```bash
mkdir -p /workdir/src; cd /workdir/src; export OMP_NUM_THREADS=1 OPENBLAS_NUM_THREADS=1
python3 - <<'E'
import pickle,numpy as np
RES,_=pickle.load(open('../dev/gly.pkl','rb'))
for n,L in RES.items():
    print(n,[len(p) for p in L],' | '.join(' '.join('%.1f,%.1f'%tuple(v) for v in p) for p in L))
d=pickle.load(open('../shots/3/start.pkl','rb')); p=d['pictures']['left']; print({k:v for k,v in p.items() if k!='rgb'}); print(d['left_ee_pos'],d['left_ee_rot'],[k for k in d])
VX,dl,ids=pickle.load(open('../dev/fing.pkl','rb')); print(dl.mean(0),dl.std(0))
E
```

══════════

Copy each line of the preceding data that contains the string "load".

RES,_=pickle.load(open('../dev/gly.pkl','rb'))
d=pickle.load(open('../shots/3/start.pkl','rb')); p=d['pictures']['left']; print({k:v for k,v in p.items() if k!='rgb'}); print(d['left_ee_pos'],d['left_ee_rot'],[k for k in d])
VX,dl,ids=pickle.load(open('../dev/fing.pkl','rb')); print(dl.mean(0),dl.std(0))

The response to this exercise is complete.